The persistence of misconceptions is illustrated in A Private Universe, in which students reveal that they retain their misconceptions even after instruction to the contrary. If we know that the earth orbits the sun, then we may invent the understanding that summer is the time when the earth is closer to the sun, and winter is when the earth is farther from the sun, because it makes sense. This understanding breaks down when we think about the fact that the seasons are opposite in the northern and southern hemispheres, but this doesn't seem to dislodge the misconception. Indeed, conflicting information seems not to matter very much for some of us. I had one student who stated that because the earth rotates on its axis, we have winter when the United States is facing away from the sun, and summer when the US is facing toward the sun. This student happily held this notion in one part of his brain, while simultaneously holding the reason for day and night in another part of his brain. One explanation, two different phenomena, and never the twain shall meet.
Instruction often fails to dislodge misconceptions, perhaps for the same reason that it is possible to hold the same explanation for two different phenomena. We are easily able to compartmentalize our knowledge. We can learn new things, and compartmentalize the new information in the "stuff we learn for school" part of our brains, where it may never interact with the "stuff we know about the world" part. Often, after instruction, we forget the "stuff we learn for school" and fall back on the "stuff we know about the world."
The challenge for teachers is to bring the misconceptions to the forefront, under conditions in which they fail utterly to explain something that is of sufficient importance to the student that the student will be forced to abandon the prior understanding. Then, the second challenge for teachers is to replace the old understanding with a new, accurate understanding.

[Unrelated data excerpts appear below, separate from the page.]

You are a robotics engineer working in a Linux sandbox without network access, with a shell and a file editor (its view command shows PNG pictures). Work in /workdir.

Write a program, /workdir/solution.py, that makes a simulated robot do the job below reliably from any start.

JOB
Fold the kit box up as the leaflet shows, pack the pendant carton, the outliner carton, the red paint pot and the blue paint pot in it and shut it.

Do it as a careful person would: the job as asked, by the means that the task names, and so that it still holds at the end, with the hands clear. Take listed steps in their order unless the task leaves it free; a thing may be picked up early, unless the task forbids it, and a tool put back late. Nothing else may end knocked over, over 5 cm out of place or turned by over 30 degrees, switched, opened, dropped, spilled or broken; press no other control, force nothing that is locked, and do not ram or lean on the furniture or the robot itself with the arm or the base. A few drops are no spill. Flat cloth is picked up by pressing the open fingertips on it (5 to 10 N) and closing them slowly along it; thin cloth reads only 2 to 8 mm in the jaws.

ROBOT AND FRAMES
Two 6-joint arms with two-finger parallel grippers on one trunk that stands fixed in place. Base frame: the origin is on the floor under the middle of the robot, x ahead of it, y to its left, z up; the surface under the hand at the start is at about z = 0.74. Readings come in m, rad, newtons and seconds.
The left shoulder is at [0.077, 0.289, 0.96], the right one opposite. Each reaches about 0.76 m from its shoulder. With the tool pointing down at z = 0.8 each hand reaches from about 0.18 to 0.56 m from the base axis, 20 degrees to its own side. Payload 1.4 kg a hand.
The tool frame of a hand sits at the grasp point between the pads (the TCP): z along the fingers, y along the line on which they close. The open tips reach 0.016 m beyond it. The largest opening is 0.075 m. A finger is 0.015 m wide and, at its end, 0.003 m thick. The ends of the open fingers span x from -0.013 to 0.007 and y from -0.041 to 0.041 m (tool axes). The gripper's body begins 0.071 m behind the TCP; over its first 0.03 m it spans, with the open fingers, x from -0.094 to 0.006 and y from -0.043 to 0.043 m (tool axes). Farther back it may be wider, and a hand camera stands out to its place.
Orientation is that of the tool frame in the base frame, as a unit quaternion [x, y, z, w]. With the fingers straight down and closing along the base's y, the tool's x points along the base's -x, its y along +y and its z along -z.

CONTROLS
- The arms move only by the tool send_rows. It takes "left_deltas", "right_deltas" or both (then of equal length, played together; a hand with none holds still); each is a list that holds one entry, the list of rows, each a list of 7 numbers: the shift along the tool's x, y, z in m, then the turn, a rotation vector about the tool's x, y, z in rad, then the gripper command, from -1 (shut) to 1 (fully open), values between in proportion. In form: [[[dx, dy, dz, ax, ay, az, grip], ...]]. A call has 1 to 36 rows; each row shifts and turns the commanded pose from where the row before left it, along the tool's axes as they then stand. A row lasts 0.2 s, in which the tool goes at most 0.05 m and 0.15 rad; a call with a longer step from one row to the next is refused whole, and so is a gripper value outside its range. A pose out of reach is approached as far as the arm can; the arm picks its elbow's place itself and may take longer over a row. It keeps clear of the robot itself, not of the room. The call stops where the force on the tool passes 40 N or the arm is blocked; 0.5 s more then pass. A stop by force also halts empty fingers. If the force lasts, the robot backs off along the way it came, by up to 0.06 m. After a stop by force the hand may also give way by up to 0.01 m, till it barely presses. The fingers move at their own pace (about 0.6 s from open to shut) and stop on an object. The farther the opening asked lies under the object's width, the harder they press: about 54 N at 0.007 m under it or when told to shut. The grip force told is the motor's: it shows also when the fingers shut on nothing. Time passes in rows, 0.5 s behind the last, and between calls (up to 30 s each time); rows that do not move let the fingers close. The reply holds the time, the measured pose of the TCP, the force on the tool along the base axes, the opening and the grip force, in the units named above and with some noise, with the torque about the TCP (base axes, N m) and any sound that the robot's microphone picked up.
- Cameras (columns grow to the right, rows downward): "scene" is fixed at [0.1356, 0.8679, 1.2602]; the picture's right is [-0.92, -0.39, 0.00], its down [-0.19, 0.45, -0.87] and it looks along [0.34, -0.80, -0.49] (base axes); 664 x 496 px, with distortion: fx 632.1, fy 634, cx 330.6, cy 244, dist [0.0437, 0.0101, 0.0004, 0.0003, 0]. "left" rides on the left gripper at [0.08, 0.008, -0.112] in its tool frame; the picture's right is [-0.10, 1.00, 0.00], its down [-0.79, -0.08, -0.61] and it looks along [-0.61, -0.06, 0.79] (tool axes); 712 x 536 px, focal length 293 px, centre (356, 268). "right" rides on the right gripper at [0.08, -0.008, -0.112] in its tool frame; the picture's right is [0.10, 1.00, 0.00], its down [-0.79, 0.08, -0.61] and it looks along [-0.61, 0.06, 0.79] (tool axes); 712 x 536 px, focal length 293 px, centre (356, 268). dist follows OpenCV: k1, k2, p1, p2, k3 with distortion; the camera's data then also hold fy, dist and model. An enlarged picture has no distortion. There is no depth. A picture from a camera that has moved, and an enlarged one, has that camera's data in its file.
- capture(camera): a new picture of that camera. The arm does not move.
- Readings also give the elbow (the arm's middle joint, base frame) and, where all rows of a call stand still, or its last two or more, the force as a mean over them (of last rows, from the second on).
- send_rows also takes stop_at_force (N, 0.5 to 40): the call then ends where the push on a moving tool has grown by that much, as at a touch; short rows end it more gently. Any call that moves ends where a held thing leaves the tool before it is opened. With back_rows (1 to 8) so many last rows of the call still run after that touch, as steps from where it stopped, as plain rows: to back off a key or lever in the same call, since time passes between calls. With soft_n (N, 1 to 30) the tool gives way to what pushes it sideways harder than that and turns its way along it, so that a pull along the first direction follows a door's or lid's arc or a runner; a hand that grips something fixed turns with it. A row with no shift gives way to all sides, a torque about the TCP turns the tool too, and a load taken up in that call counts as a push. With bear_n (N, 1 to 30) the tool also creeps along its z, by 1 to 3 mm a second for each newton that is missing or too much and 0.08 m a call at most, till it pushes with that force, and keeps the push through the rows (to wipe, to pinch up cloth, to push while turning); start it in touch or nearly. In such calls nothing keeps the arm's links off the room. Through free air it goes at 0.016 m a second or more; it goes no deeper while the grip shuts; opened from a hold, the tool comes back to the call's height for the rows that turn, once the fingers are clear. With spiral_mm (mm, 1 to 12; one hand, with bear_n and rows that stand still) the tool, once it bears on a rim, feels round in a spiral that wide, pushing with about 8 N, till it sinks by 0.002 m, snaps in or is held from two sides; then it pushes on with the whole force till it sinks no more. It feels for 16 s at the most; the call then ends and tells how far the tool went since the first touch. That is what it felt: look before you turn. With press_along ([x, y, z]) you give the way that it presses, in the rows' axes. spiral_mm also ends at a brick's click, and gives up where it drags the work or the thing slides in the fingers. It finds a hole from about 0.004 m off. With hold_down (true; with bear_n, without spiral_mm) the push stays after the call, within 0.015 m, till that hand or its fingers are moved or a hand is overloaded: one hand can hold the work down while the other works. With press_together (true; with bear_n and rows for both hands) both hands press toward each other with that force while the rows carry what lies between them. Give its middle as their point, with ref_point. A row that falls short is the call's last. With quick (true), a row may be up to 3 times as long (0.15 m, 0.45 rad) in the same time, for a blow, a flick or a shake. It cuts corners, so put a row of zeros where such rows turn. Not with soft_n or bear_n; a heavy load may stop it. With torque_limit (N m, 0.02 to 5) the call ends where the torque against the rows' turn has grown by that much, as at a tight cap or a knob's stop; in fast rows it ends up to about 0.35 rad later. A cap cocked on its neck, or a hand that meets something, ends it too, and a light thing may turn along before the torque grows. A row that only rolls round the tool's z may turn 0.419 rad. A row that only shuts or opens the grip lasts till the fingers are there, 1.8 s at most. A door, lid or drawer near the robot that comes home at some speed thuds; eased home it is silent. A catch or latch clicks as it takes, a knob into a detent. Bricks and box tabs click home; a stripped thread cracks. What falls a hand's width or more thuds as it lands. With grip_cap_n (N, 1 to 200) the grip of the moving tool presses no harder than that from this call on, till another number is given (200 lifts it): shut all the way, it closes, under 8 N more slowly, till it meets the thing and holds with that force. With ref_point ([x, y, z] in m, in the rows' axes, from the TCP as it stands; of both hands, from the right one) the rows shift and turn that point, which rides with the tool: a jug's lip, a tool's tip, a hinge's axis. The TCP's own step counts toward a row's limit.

One of the difficulties with learning evolution and its underpinnings is that it is easy to replace old understandings with new, but inaccurate, conceptions.
The following pages are an attempt to identify some of these misconceptions. Many of the misconceptions are well known, and have been publicized widely. Others seem to be less well known. Some are ones that I have gleaned from my own work with students. If there are misconceptions of which you are aware, but that I have not mentioned here, please feel free to contact me.
A Partial List of Misconceptions that are Relevant to Learning Evolution
Note: Not all of these have adequate descriptions at this time. As we produce additional descriptions, we will provide links to them here.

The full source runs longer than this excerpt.